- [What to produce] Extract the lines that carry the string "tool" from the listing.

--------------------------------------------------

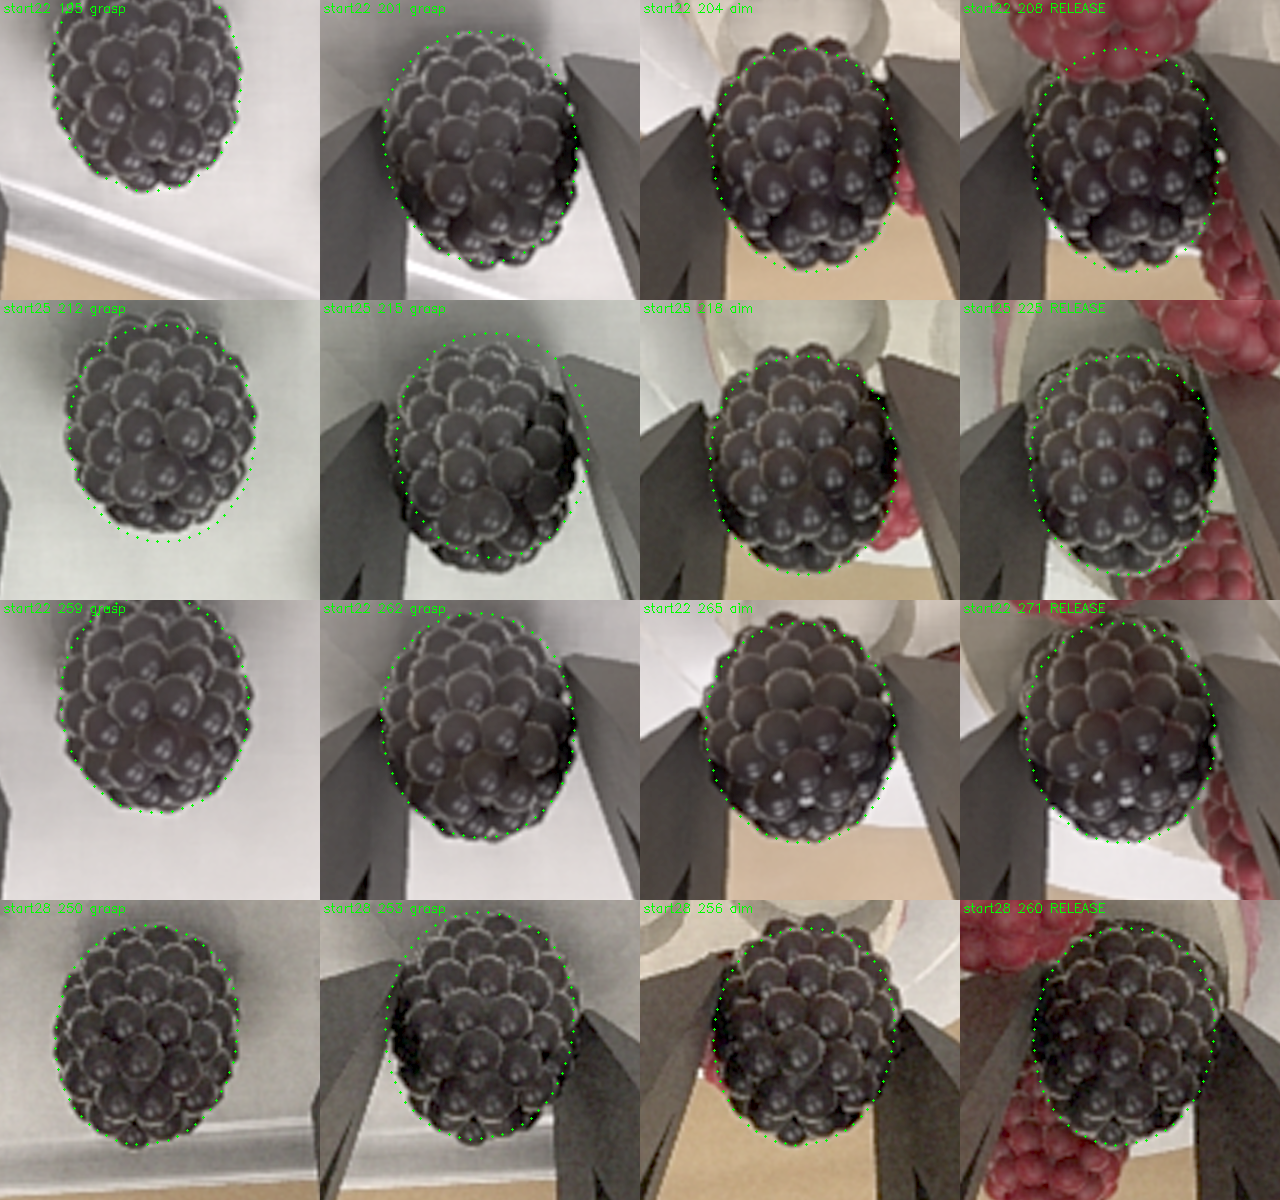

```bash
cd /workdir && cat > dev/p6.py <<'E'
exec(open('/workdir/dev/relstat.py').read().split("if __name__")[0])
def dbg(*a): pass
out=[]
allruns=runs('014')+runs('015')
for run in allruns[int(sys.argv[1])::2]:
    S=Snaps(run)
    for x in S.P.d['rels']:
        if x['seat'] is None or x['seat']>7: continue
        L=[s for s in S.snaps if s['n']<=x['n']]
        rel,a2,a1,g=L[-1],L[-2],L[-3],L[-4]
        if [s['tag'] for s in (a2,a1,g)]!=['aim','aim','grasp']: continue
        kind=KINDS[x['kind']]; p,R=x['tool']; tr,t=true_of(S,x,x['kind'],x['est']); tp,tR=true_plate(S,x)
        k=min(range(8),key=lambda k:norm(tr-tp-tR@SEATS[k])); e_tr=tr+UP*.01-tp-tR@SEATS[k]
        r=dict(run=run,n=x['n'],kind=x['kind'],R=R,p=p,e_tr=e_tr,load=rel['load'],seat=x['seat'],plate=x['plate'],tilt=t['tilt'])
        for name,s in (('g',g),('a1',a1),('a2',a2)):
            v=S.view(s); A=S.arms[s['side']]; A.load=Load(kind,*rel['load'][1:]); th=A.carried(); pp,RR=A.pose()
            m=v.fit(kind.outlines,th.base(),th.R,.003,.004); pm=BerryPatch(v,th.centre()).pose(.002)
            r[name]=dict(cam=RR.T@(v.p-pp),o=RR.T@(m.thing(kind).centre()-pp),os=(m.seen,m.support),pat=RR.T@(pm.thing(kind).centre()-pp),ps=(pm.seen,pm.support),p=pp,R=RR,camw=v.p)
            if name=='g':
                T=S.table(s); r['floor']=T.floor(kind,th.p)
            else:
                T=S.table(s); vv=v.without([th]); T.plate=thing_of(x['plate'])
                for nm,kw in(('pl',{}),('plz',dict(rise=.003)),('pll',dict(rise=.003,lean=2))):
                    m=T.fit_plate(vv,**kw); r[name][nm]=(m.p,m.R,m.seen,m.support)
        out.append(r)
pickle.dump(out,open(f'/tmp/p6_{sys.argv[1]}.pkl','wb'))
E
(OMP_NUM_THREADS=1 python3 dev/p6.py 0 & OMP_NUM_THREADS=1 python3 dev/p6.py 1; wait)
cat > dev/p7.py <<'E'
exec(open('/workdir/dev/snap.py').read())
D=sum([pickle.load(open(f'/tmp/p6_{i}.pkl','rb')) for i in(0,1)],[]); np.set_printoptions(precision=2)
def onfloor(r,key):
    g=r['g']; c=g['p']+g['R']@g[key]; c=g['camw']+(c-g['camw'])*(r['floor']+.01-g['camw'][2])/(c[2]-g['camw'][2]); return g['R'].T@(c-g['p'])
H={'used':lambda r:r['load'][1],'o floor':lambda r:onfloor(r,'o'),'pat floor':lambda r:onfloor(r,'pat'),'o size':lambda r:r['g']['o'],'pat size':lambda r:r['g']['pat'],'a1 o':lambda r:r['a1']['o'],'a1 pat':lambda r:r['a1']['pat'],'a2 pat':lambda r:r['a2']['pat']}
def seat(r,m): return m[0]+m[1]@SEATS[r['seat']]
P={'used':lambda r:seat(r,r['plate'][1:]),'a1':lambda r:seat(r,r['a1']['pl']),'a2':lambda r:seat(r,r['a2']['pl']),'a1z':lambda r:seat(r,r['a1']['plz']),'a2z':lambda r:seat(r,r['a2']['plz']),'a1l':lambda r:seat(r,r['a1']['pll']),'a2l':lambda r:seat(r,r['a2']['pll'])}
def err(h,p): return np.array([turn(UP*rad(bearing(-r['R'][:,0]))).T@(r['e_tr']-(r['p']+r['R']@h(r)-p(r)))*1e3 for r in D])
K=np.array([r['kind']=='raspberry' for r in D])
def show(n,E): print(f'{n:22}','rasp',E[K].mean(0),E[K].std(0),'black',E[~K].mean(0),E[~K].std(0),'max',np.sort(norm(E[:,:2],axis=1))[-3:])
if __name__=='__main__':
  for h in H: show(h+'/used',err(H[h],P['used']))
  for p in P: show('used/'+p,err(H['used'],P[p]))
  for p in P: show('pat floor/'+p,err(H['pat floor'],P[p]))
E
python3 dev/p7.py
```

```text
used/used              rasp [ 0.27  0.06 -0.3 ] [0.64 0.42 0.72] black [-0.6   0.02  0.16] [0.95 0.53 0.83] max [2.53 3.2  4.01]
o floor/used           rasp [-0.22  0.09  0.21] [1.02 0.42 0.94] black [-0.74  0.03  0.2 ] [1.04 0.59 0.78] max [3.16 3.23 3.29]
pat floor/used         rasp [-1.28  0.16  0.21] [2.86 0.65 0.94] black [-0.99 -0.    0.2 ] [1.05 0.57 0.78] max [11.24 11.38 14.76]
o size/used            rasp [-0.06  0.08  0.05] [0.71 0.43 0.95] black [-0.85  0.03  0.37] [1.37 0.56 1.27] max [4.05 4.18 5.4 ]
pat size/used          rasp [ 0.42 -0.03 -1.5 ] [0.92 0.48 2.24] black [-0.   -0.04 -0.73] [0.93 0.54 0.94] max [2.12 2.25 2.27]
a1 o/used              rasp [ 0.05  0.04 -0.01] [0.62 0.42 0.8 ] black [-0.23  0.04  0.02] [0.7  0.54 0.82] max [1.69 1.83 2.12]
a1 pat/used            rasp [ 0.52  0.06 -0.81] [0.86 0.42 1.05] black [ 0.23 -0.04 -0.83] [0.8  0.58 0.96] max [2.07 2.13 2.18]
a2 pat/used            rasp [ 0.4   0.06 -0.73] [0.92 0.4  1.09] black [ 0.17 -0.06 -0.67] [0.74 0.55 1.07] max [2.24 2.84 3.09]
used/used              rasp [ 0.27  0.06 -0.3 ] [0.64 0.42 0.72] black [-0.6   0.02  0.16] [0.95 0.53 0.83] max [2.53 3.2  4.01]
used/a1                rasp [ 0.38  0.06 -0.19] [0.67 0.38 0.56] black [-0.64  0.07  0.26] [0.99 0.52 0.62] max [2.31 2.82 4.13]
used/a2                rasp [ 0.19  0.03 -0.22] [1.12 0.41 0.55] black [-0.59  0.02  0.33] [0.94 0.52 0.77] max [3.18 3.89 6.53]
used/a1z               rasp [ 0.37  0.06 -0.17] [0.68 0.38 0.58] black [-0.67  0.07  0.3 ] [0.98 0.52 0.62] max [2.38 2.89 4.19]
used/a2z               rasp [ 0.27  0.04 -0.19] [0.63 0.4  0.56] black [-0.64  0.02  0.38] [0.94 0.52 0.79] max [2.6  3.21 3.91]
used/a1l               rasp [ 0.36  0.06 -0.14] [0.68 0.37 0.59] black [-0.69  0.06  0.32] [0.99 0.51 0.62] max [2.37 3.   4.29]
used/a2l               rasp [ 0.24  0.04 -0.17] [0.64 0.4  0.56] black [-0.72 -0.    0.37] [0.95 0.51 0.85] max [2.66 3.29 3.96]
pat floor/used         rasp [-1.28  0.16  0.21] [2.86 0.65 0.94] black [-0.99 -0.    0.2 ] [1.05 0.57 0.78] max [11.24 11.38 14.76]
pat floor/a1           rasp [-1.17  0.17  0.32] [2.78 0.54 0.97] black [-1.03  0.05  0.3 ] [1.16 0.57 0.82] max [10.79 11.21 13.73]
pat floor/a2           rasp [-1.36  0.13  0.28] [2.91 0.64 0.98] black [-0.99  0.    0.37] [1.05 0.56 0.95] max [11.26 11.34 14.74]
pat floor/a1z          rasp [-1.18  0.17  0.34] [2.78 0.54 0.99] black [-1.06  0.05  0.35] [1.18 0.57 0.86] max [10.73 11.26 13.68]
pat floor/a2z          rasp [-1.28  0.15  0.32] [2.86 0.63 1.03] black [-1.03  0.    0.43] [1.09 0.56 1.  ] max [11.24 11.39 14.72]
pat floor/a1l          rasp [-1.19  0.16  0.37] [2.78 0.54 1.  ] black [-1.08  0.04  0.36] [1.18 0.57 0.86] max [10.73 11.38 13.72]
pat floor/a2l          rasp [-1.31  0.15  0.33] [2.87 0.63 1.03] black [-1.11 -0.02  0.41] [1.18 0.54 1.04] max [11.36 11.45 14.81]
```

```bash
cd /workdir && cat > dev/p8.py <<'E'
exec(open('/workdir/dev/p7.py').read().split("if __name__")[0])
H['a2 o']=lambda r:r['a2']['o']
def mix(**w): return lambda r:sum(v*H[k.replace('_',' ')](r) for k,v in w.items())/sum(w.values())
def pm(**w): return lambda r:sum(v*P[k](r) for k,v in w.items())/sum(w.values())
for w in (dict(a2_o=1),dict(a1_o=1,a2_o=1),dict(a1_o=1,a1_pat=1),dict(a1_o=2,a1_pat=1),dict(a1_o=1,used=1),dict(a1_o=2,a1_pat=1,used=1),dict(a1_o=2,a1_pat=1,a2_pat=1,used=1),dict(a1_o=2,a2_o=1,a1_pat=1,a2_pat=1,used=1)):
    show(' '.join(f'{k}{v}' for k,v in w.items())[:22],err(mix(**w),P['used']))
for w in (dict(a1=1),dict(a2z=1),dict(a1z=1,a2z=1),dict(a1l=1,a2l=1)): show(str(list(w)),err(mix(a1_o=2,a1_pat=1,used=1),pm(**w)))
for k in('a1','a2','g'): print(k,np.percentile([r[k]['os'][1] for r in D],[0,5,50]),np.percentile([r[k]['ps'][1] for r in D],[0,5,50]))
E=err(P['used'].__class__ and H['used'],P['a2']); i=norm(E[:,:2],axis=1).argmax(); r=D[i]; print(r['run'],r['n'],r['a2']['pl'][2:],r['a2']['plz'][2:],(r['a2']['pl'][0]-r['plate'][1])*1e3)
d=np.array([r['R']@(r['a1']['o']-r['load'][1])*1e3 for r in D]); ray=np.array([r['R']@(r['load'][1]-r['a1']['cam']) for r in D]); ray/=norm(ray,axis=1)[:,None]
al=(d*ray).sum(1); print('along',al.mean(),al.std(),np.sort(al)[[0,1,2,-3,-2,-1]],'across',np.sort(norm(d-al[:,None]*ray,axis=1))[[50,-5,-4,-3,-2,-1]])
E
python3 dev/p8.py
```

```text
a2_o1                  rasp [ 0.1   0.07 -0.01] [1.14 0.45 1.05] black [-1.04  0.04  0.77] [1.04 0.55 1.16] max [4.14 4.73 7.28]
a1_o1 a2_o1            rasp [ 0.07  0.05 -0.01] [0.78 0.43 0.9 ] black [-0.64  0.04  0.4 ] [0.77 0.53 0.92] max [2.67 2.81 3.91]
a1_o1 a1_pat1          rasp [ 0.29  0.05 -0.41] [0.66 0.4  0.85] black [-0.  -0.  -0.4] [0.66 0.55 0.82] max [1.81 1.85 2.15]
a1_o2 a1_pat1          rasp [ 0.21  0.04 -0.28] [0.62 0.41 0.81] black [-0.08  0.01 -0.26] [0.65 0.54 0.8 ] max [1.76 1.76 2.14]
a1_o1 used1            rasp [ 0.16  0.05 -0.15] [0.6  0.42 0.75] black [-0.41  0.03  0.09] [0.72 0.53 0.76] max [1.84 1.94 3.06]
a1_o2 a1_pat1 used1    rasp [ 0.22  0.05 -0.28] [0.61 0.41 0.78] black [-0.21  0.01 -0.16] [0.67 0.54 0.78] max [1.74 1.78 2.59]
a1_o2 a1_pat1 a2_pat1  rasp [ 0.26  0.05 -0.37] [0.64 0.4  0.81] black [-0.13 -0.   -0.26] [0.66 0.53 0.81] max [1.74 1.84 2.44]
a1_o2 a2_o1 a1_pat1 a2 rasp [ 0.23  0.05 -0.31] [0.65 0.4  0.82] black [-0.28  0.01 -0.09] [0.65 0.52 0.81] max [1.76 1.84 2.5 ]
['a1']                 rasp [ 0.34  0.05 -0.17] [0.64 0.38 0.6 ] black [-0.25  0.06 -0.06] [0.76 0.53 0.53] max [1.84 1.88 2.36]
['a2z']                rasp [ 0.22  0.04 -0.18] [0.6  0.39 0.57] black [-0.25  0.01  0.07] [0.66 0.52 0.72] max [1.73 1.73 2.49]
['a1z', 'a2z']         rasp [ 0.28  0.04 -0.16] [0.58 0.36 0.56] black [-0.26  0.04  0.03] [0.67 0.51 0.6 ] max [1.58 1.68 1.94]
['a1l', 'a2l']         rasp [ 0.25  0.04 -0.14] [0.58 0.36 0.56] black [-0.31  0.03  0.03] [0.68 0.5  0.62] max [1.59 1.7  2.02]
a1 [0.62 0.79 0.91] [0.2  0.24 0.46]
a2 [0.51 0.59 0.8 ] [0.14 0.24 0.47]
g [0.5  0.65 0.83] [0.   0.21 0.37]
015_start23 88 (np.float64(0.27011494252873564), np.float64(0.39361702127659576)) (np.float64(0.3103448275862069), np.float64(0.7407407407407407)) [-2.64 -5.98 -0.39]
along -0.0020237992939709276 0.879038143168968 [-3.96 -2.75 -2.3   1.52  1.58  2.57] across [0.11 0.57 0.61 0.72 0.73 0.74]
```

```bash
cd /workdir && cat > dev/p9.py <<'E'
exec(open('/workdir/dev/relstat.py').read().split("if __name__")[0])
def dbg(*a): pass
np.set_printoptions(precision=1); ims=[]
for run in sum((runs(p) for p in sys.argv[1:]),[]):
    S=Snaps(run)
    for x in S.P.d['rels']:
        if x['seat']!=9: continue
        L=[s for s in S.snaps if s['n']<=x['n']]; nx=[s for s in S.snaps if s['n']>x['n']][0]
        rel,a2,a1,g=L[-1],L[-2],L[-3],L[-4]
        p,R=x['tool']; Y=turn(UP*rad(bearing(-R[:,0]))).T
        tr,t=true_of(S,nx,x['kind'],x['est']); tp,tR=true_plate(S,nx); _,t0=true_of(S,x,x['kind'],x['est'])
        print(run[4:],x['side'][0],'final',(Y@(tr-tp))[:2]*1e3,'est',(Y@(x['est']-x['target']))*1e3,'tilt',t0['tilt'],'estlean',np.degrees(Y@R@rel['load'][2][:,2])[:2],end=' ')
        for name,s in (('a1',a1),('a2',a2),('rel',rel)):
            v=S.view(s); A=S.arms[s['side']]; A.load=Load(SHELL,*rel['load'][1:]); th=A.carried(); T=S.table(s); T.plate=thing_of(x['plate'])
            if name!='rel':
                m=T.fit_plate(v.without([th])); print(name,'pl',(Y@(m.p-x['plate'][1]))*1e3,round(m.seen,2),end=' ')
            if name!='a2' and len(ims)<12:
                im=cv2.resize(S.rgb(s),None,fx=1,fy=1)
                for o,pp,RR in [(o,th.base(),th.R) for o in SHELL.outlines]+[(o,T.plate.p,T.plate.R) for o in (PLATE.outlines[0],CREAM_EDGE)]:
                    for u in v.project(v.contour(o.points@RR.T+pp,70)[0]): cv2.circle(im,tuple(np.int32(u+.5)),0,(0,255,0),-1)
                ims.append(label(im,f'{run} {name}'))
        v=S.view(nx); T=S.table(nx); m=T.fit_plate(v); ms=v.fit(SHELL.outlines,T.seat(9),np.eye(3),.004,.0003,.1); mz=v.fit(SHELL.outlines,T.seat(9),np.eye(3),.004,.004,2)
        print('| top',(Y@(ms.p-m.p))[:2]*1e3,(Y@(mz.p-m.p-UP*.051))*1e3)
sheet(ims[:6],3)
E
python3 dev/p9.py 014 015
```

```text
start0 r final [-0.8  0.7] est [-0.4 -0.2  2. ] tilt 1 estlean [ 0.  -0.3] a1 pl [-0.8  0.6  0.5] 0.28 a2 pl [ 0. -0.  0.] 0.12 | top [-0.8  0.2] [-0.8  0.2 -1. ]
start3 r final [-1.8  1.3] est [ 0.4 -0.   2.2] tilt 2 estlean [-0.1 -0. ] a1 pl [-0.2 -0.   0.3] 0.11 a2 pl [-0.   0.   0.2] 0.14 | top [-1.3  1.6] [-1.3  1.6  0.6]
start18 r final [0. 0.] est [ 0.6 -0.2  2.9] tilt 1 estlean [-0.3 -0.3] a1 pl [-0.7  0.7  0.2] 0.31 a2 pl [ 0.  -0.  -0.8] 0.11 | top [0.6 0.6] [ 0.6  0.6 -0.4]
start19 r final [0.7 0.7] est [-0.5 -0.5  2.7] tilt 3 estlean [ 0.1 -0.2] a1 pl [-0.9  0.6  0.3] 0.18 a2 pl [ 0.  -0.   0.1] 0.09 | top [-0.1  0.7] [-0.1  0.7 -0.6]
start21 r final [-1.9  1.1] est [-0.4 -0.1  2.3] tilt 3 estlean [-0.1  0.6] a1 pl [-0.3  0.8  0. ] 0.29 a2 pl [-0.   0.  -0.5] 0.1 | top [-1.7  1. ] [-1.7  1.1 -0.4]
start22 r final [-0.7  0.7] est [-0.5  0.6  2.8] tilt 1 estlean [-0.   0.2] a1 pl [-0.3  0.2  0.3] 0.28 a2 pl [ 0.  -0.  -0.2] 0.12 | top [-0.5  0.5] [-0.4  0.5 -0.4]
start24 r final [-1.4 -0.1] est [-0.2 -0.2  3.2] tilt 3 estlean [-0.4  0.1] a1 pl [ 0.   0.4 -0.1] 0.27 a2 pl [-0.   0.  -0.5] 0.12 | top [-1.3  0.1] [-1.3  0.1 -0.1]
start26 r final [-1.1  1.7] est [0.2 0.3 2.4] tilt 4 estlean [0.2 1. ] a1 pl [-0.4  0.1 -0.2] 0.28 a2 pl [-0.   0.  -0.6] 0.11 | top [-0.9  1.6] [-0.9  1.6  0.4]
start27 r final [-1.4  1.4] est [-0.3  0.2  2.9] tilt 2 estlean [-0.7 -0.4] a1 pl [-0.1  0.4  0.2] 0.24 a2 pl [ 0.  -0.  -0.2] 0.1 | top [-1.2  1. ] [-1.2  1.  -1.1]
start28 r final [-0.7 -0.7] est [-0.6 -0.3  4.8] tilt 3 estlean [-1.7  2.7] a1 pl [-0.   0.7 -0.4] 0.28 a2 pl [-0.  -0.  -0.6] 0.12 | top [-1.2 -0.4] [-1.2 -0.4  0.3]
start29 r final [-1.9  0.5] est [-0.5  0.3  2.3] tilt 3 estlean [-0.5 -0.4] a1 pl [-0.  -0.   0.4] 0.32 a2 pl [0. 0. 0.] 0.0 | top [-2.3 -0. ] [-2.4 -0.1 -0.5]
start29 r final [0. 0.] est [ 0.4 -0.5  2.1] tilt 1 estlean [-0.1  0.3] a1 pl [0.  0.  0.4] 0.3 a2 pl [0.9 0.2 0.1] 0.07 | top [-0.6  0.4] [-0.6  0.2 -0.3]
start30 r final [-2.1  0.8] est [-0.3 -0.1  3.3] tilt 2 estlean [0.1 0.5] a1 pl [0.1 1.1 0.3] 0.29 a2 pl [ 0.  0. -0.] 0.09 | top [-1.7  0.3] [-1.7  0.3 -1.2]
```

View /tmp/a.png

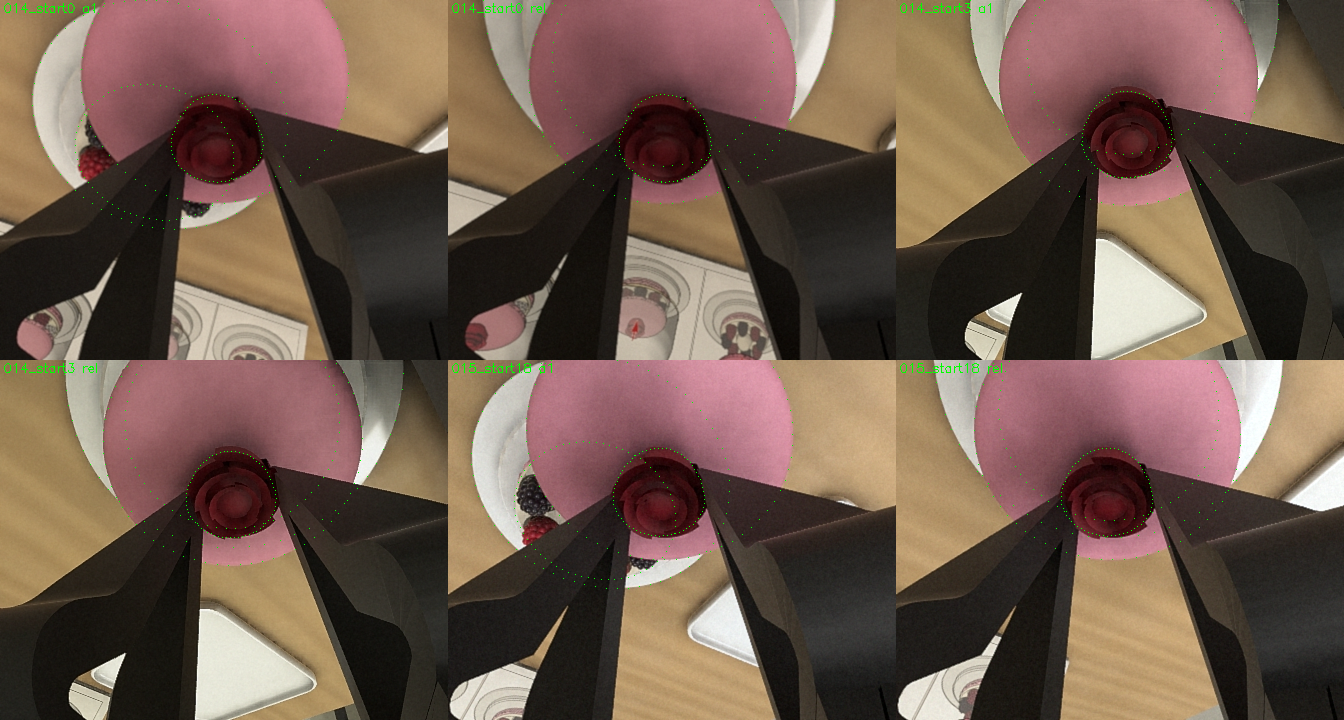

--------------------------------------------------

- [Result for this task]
        kind=KINDS[x['kind']]; p,R=x['tool']; tr,t=true_of(S,x,x['kind'],x['est']); tp,tR=true_plate(S,x)
        p,R=x['tool']; Y=turn(UP*rad(bearing(-R[:,0]))).T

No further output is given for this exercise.